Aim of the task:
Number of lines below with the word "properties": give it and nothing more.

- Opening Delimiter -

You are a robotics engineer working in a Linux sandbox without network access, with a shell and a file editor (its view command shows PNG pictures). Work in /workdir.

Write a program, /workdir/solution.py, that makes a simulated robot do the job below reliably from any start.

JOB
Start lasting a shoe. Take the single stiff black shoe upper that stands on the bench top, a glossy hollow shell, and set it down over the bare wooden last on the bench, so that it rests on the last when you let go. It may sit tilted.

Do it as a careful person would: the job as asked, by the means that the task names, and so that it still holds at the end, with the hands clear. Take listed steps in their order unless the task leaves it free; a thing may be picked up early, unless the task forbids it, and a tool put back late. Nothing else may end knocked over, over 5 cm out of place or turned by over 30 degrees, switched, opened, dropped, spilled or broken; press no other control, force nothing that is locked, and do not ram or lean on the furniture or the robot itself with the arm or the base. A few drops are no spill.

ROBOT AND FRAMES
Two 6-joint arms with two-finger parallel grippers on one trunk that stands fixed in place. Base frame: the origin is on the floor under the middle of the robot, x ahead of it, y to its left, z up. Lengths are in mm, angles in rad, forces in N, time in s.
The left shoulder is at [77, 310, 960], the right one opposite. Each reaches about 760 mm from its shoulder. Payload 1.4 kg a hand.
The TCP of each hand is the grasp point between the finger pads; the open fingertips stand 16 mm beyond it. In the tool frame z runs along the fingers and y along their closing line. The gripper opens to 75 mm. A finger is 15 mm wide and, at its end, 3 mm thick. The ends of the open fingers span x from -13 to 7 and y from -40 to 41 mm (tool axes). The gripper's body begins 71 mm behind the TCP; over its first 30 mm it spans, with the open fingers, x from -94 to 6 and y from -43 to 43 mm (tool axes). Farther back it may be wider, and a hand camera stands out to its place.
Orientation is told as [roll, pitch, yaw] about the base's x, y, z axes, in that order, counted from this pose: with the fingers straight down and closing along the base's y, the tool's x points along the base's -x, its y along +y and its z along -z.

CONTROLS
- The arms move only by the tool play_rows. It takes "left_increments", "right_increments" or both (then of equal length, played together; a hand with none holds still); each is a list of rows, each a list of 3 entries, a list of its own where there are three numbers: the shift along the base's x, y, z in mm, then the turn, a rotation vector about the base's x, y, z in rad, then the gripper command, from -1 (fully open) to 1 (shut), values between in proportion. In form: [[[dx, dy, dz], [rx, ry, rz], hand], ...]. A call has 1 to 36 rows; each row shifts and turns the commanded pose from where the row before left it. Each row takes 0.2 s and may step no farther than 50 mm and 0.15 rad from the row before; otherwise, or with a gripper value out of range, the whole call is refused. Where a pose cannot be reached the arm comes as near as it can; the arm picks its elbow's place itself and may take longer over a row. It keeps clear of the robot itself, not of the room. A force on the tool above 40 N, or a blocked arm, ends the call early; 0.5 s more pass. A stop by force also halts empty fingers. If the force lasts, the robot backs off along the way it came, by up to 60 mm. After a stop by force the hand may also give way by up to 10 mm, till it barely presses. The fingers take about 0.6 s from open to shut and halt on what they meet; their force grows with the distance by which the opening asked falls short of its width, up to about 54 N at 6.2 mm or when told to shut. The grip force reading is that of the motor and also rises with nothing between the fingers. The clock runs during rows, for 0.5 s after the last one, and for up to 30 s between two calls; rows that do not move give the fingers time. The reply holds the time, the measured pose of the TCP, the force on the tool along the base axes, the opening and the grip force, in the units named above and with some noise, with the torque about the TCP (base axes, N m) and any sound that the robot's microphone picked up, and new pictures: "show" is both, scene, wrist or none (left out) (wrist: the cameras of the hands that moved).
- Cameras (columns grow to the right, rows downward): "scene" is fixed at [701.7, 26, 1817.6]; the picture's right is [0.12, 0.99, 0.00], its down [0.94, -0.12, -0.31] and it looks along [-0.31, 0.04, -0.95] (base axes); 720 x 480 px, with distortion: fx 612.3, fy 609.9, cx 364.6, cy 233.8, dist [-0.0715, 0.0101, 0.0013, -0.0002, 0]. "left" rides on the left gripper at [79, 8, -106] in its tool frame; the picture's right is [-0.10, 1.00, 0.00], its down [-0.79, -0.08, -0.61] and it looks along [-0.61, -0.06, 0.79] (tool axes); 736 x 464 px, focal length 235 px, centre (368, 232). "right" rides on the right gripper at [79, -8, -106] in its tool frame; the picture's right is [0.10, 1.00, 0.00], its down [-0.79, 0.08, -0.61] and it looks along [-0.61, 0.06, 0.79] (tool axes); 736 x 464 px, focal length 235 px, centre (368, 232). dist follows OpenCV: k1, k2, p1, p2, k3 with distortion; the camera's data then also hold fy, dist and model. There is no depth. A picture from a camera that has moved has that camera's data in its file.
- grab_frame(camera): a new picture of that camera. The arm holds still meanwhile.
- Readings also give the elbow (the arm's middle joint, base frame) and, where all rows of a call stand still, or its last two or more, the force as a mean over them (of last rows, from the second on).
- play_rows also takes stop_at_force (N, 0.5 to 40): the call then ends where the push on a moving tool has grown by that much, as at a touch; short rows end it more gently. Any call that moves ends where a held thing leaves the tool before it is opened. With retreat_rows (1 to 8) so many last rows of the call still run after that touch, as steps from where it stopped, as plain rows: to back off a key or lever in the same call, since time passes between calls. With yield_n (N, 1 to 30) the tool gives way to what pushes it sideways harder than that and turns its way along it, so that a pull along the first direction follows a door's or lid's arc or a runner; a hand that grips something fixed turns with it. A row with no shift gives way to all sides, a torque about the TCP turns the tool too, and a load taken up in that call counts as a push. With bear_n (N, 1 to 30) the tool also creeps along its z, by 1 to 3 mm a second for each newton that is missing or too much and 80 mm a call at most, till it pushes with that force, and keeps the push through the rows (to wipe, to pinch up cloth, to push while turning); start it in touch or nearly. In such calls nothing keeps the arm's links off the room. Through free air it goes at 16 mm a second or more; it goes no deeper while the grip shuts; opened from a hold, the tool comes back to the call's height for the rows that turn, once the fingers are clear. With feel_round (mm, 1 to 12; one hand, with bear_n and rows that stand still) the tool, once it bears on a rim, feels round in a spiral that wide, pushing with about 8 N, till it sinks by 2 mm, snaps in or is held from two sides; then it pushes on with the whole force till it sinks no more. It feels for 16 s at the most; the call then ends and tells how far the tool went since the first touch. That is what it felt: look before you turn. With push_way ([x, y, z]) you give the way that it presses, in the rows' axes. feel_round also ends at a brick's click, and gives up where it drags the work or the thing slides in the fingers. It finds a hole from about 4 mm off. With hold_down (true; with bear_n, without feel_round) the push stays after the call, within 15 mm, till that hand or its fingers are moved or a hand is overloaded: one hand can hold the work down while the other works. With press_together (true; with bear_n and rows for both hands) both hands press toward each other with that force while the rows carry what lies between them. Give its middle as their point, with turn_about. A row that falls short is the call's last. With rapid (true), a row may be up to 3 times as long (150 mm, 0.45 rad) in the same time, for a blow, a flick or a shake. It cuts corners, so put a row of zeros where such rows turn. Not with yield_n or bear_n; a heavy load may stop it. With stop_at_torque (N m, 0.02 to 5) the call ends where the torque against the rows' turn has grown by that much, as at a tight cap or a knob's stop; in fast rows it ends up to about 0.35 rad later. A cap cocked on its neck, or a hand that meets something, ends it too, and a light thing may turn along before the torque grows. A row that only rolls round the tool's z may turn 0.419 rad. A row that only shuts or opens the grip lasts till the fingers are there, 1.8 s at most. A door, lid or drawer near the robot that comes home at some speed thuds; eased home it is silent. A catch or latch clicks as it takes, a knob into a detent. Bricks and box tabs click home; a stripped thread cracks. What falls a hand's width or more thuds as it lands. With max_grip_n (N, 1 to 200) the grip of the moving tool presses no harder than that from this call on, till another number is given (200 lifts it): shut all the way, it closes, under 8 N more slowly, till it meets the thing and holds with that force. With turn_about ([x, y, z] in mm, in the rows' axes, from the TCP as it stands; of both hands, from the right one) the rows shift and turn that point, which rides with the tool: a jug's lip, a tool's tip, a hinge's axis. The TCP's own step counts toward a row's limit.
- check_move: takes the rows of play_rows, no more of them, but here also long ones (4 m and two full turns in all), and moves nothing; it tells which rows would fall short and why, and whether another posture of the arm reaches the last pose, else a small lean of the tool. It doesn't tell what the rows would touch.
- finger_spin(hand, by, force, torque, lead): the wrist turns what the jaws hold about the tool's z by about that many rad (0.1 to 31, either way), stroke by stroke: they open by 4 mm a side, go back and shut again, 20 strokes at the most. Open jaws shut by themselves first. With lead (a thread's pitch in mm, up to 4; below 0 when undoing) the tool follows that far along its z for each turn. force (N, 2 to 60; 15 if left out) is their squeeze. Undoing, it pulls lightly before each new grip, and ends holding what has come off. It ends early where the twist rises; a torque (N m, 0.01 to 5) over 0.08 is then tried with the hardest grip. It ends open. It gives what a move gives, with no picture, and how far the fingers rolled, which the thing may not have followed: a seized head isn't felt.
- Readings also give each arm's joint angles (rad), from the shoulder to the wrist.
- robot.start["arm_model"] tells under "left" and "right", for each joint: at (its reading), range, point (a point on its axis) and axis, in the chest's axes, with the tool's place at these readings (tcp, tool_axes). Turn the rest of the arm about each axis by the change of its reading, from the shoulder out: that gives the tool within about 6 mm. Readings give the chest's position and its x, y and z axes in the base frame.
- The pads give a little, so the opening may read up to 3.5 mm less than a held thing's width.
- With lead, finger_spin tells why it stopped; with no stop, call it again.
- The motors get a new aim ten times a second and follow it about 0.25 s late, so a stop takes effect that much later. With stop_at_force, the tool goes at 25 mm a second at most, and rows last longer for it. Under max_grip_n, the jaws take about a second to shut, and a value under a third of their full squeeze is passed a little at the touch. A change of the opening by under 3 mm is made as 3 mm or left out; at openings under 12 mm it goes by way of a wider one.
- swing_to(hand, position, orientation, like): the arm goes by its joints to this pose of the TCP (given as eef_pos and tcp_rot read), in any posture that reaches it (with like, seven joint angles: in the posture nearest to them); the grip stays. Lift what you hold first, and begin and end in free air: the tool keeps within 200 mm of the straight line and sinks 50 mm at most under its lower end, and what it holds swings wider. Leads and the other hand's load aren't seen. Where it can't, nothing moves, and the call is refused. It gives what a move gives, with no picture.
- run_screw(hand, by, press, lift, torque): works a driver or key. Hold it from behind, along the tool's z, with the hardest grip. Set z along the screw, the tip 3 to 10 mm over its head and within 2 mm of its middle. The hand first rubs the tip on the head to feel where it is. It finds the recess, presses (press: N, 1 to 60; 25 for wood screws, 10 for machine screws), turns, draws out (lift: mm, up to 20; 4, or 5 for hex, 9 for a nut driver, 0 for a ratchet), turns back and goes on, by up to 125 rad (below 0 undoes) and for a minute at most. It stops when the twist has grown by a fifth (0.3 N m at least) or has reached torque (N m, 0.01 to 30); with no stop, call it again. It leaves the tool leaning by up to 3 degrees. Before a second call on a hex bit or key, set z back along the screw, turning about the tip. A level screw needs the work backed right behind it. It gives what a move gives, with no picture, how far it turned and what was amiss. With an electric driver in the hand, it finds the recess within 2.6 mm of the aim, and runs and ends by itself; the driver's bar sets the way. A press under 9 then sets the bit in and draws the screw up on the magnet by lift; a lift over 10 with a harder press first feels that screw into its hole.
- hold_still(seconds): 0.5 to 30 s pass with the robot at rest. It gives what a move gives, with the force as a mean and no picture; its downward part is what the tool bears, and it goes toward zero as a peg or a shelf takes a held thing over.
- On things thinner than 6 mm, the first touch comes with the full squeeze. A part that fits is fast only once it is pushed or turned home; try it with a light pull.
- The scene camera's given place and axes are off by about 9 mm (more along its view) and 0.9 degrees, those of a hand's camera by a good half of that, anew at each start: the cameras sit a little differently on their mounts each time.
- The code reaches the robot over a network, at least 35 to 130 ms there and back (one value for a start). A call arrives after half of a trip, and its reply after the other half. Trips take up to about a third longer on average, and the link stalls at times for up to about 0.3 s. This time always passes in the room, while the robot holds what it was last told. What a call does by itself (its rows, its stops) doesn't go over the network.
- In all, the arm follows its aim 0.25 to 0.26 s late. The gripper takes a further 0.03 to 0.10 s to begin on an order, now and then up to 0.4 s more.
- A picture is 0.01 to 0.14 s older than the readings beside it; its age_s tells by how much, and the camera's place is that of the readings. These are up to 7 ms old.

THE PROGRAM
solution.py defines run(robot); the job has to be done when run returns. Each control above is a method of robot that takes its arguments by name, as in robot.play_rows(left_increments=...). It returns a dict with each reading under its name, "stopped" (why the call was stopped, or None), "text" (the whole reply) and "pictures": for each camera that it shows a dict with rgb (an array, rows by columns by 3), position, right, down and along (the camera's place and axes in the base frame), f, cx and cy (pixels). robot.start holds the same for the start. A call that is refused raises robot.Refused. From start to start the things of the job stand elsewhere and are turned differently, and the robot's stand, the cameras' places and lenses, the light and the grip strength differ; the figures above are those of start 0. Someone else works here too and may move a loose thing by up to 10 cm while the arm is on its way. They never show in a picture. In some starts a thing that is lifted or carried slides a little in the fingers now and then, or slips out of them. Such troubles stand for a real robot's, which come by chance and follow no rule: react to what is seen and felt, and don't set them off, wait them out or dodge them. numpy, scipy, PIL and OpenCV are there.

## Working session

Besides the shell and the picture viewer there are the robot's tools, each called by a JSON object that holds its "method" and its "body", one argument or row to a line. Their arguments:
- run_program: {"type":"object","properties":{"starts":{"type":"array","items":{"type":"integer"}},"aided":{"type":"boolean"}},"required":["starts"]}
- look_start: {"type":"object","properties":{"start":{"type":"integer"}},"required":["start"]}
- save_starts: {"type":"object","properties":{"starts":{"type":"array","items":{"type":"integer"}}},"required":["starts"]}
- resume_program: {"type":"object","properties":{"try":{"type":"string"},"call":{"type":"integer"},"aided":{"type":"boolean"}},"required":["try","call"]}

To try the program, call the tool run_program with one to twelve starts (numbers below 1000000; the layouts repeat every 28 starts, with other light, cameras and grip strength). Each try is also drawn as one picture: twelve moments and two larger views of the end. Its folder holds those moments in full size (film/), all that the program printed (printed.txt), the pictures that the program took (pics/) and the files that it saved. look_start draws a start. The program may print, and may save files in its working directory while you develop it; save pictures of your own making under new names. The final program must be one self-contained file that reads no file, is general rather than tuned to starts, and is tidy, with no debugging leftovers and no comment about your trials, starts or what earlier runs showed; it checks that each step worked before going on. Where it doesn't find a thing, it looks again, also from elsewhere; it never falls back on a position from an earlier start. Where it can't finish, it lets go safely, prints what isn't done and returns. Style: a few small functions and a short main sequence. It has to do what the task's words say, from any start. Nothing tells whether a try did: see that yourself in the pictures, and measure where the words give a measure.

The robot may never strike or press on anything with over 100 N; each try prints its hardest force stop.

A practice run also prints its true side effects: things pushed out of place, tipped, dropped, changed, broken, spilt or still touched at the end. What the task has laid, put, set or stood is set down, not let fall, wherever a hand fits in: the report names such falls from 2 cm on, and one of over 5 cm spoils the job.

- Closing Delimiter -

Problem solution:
4